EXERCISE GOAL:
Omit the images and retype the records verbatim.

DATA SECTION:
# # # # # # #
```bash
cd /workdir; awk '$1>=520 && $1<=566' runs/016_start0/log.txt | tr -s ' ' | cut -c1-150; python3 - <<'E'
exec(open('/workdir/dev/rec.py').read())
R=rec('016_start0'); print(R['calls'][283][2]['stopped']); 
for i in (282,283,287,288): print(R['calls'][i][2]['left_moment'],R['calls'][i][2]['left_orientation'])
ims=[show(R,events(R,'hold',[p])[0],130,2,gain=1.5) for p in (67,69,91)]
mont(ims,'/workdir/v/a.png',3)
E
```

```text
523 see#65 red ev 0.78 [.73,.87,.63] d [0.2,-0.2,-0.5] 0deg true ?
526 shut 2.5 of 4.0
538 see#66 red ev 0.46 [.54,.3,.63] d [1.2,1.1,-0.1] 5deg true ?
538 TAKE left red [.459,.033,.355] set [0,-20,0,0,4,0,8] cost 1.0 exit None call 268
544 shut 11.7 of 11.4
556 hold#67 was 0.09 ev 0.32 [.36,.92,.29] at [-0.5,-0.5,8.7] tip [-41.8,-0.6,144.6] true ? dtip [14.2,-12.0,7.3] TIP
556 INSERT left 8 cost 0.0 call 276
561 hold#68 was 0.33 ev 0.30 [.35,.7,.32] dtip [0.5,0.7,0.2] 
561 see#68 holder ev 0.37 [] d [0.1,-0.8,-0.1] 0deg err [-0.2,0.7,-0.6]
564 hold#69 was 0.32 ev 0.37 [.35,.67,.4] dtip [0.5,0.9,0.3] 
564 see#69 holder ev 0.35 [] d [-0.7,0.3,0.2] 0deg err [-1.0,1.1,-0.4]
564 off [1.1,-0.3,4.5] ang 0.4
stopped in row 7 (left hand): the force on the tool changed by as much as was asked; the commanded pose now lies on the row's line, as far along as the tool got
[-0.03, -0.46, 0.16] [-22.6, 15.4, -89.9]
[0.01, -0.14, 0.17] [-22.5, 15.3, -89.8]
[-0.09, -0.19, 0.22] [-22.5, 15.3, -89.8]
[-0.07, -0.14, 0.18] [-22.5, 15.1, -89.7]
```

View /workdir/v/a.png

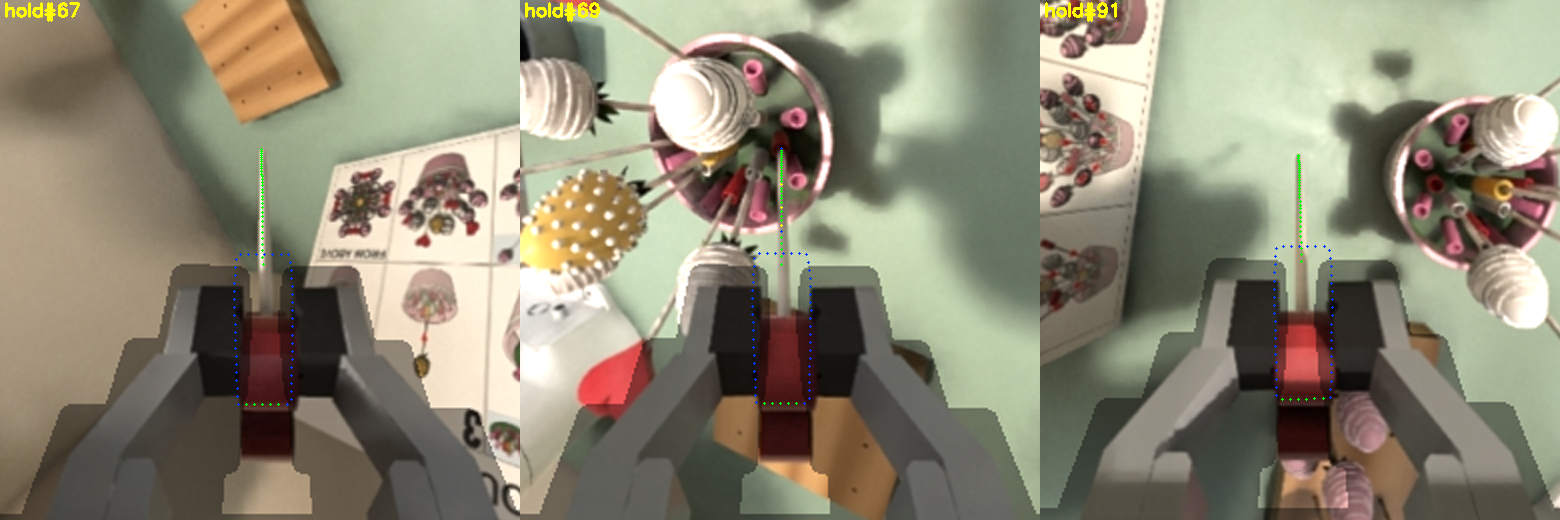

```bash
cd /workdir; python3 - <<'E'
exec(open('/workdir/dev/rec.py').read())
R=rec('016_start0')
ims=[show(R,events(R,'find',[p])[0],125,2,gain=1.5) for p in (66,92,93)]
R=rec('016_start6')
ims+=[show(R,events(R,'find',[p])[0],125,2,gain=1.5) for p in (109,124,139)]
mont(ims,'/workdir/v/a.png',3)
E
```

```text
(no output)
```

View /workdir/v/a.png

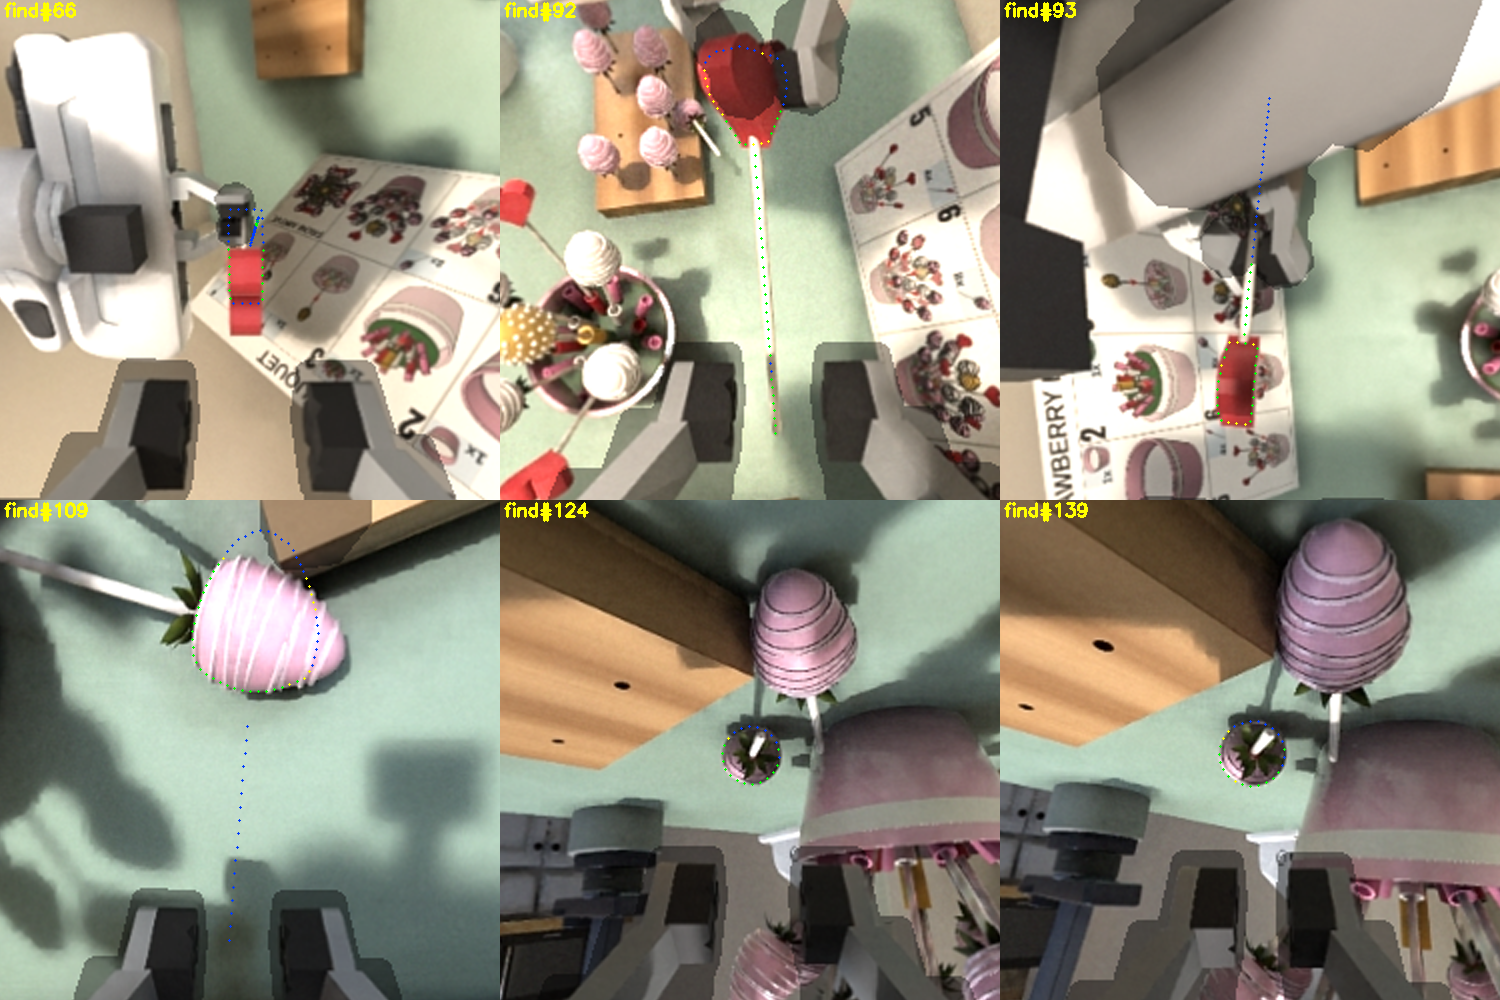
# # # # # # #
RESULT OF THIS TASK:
```bash
cd /workdir; awk '$1>=520 && $1<=566' runs/016_start0/log.txt | tr -s ' ' | cut -c1-150; python3 - <<'E'
exec(open('/workdir/dev/rec.py').read())
R=rec('016_start0'); print(R['calls'][283][2]['stopped']); 
for i in (282,283,287,288): print(R['calls'][i][2]['left_moment'],R['calls'][i][2]['left_orientation'])
ims=[show(R,events(R,'hold',[p])[0],130,2,gain=1.5) for p in (67,69,91)]
mont(ims,'/workdir/v/a.png',3)
E
```

```text
523 see#65 red ev 0.78 [.73,.87,.63] d [0.2,-0.2,-0.5] 0deg true ?
526 shut 2.5 of 4.0
538 see#66 red ev 0.46 [.54,.3,.63] d [1.2,1.1,-0.1] 5deg true ?
538 TAKE left red [.459,.033,.355] set [0,-20,0,0,4,0,8] cost 1.0 exit None call 268
544 shut 11.7 of 11.4
556 hold#67 was 0.09 ev 0.32 [.36,.92,.29] at [-0.5,-0.5,8.7] tip [-41.8,-0.6,144.6] true ? dtip [14.2,-12.0,7.3] TIP
556 INSERT left 8 cost 0.0 call 276
561 hold#68 was 0.33 ev 0.30 [.35,.7,.32] dtip [0.5,0.7,0.2] 
561 see#68 holder ev 0.37 [] d [0.1,-0.8,-0.1] 0deg err [-0.2,0.7,-0.6]
564 hold#69 was 0.32 ev 0.37 [.35,.67,.4] dtip [0.5,0.9,0.3] 
564 see#69 holder ev 0.35 [] d [-0.7,0.3,0.2] 0deg err [-1.0,1.1,-0.4]
564 off [1.1,-0.3,4.5] ang 0.4
stopped in row 7 (left hand): the force on the tool changed by as much as was asked; the commanded pose now lies on the row's line, as far along as the tool got
[-0.03, -0.46, 0.16] [-22.6, 15.4, -89.9]
[0.01, -0.14, 0.17] [-22.5, 15.3, -89.8]
[-0.09, -0.19, 0.22] [-22.5, 15.3, -89.8]
[-0.07, -0.14, 0.18] [-22.5, 15.1, -89.7]
```

View /workdir/v/a.png


```bash
cd /workdir; python3 - <<'E'
exec(open('/workdir/dev/rec.py').read())
R=rec('016_start0')
ims=[show(R,events(R,'find',[p])[0],125,2,gain=1.5) for p in (66,92,93)]
R=rec('016_start6')
ims+=[show(R,events(R,'find',[p])[0],125,2,gain=1.5) for p in (109,124,139)]
mont(ims,'/workdir/v/a.png',3)
E
```

```text
(no output)
```

View /workdir/v/a.png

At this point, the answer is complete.